Last week, Microsoft Chairman Bill Gates announced that he would step down from his day-to-day management role in the company from 2008 to work full-time in philanthropy through the Bill & Melinda Gates Foundation.
Nearer home, N R Narayana Murthy will soon relinquish his position as executive chairman of Infosys Technologies. An area that could see him devote more time would be in the social field.
A few weeks back, Sunil Bharti Mittal announced increased infusion of funding into the non-profit Bharti Foundation, particularly with a view to promoting education.
Corporate involvement in social enterprise is not new. But what is new is that today CEOs in India and overseas are increasingly taking leadership roles in social activity.
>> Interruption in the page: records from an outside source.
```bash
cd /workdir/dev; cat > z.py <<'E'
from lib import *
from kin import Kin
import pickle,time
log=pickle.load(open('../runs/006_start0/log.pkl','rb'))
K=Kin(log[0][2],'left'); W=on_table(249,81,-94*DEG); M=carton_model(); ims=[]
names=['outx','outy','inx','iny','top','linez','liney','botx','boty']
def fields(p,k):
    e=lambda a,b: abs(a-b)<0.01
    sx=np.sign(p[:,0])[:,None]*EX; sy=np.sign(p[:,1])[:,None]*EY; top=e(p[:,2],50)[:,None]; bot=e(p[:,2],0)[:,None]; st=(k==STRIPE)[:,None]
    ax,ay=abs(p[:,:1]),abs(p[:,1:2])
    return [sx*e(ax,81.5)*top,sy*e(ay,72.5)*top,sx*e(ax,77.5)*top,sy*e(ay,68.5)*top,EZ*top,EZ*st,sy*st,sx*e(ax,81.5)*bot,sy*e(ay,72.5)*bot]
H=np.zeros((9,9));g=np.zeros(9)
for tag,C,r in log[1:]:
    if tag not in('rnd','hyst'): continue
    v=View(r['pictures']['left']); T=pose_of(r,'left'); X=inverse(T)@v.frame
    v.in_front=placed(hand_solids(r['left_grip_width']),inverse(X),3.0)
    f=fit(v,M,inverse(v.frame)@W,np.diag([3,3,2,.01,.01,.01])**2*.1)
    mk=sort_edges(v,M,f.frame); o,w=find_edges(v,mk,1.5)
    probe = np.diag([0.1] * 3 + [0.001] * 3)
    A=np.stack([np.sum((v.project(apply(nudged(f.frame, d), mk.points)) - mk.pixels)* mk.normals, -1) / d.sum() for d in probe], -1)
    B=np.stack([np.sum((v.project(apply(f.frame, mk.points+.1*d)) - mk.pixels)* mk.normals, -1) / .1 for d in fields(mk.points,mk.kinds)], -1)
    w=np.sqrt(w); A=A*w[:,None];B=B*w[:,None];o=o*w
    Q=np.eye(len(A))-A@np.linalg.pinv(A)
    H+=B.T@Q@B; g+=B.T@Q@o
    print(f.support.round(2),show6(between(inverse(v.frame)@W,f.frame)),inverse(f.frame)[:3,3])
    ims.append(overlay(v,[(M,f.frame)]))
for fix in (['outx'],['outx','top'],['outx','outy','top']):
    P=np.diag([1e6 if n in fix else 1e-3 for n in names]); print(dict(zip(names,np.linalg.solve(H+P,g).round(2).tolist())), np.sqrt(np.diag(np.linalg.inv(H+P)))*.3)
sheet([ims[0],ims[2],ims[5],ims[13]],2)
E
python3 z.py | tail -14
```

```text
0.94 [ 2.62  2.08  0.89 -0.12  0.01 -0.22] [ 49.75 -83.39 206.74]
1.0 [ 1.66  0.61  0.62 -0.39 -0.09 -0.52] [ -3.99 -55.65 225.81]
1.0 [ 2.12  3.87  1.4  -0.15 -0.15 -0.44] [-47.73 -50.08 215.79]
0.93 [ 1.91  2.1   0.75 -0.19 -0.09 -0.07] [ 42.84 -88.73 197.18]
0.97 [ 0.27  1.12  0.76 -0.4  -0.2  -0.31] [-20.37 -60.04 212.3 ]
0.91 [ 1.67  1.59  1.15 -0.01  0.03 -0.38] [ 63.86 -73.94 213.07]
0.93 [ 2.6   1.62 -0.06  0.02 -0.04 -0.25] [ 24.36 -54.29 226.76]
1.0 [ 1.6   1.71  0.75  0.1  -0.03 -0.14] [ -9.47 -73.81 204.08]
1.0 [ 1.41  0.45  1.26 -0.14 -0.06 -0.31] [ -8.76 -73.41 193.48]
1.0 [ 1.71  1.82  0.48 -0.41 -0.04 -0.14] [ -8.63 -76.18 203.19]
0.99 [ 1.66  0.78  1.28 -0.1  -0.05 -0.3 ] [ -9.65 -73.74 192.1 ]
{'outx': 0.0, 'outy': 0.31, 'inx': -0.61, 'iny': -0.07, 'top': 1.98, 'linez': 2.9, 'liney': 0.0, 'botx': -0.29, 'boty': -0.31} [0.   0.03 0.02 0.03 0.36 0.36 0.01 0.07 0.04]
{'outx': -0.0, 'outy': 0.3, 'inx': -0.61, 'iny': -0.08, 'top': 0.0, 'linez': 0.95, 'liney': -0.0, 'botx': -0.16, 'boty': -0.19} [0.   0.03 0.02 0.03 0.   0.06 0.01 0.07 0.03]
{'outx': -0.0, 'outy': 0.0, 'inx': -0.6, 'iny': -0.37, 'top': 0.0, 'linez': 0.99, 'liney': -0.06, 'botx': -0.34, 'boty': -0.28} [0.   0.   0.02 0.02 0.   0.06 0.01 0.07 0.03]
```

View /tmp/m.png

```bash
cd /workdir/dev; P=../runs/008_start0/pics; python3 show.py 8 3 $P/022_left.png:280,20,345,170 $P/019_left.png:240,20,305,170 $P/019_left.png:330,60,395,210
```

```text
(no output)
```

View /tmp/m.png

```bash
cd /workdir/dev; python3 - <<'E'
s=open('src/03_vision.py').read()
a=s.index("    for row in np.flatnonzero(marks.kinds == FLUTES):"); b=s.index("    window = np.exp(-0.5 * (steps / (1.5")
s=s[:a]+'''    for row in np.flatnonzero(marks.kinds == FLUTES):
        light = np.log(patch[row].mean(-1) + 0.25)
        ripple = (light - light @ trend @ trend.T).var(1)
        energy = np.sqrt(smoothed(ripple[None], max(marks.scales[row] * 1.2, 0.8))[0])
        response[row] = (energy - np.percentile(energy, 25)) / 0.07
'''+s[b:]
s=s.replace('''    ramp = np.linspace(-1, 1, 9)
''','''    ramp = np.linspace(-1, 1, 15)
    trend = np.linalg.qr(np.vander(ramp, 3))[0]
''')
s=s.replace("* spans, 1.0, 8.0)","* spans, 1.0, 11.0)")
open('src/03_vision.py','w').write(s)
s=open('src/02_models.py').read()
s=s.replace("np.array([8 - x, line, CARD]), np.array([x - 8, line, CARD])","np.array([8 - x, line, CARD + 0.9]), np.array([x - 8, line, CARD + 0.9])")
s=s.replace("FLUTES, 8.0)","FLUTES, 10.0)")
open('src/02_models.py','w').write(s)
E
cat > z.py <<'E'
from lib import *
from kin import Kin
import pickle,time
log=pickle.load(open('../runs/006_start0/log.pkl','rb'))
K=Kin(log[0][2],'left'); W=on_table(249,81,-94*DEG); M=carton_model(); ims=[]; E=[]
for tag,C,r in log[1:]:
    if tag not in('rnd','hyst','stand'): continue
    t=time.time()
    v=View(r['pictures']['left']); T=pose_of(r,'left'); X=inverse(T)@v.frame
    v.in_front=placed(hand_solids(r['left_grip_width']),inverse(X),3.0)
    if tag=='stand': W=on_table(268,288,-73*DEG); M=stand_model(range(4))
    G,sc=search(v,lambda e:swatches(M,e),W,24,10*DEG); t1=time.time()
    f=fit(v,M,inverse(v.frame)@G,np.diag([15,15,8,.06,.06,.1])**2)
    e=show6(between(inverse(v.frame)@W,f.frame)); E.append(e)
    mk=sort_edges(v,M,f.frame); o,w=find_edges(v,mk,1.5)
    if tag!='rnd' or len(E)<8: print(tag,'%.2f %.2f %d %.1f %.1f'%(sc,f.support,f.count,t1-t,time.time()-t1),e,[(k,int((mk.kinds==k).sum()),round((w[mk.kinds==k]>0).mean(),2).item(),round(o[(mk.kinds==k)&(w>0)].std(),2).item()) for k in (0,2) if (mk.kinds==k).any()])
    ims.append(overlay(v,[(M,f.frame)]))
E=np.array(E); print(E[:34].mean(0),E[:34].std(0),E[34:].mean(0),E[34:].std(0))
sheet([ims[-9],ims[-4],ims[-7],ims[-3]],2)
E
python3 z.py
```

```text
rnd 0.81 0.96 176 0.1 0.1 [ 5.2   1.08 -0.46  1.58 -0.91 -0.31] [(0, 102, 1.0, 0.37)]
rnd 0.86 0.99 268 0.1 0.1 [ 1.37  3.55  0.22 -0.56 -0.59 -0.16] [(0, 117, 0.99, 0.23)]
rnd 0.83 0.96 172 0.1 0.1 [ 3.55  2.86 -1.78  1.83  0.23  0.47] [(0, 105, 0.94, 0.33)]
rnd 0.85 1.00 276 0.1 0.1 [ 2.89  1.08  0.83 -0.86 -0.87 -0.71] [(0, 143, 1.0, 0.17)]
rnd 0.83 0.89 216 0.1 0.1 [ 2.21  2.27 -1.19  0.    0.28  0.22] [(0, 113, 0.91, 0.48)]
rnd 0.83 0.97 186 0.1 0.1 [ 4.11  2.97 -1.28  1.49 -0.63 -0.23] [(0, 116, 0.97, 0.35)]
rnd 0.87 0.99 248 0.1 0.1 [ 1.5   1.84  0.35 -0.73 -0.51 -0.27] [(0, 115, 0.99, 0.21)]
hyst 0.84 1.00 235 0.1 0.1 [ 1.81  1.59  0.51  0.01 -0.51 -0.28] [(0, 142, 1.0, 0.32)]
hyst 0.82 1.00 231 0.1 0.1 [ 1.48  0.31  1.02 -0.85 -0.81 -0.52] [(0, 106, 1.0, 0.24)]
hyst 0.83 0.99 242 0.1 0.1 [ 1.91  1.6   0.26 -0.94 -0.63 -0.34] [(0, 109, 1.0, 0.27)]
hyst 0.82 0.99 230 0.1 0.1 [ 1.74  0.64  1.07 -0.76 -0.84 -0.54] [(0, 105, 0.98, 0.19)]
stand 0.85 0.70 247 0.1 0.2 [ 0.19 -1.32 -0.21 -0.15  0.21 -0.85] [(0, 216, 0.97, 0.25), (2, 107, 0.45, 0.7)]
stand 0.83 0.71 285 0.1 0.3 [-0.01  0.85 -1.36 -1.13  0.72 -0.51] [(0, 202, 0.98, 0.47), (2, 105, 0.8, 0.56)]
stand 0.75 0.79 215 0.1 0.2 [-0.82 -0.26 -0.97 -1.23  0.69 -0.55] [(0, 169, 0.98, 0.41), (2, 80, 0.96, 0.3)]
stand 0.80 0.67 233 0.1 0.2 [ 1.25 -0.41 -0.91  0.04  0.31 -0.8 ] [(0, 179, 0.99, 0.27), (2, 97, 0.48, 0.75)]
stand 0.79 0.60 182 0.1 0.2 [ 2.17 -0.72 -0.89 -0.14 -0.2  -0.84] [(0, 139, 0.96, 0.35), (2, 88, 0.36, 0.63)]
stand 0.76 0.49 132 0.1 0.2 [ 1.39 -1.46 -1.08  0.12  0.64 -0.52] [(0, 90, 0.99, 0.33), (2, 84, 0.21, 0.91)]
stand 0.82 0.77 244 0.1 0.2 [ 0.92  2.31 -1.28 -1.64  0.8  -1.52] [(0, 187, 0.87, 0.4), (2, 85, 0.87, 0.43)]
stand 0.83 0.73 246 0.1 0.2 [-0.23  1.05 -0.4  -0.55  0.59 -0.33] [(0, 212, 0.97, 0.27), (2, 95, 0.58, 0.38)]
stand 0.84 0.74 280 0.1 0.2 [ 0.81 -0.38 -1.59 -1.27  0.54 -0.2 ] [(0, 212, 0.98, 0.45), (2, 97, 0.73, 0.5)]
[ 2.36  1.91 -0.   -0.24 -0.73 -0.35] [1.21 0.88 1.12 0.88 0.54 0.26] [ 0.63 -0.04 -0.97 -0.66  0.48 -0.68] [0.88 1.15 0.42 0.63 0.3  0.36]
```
Further, many of the CEOs are not doing this just as a post-retirement, lip service exercise. Indeed, some like Mr Gates have done this even as they have many years to go before they retire.
All of these throw up two key challenges - for the CEO and the corporate that he is involved with. One, many of them, like in the case of Mr Gates, Mr Narayana Murthy and Mr Mittal, have had a key role in building their businesses.
The question: what will be the impact on their companies as they spend more time in the social field? Second, work in philanthropy and running a business are entirely different ballgames. The mistake that many CEOs make is that they assume the shoe fits well in both instances. How then can these successful corporate CEOs make a difference in the social field as well?
First, many of the non-profit organisations, particularly in India, have very little management systems and processes. If corporate leaders can help bring in best practices and a strategic direction to non-profit organisations, they would be able to make a difference.
This will include setting up professional boards for non-profit bodies with improved governance mechanisms, hiring professionals to run non-profit organisations and improving their performance. In fact, a common problem that many non-profit ventures face is the inability to create greater value for every buck that they get and distribute.
Great CEOs should be able to bring into non-profit organisations their lessons of rewarding various corporate stakeholders to create more value in non-profit activities.
Second, with increased corporate interface, non-profit organisations will be able to scale up their operations. Very few non-profit bodies think big, have the ability to scale up operations and have the mobility to operate in multiple locations.
New CEO involvement in the social sector could change the way it could work on these various parameters. Finally, CEOs could help pull in greater professional talent, stronger networks and corporate partnerships to improve the performance of the social sector.
When they do these, not only will the non-profit foundations have greater impact on society but they will also be able to spearhead a cultural mindset change in foundations from being a limited change agent of conscience fulfilment to a full-fledged, professional organisation.
However, even as CEOs shift their focus to the social sector, a question arises over the impact their decision will have on the corporations that they are involved with. Bill Gates' latest decision has particularly made this question pertinent at a time when Microsoft is facing increasing challenges across the world in its line of business.
There is no easy answer and only time will tell whether the succession planned in various corporations will balance the void that some of these CEOs will leave with their greater involvement in doing good.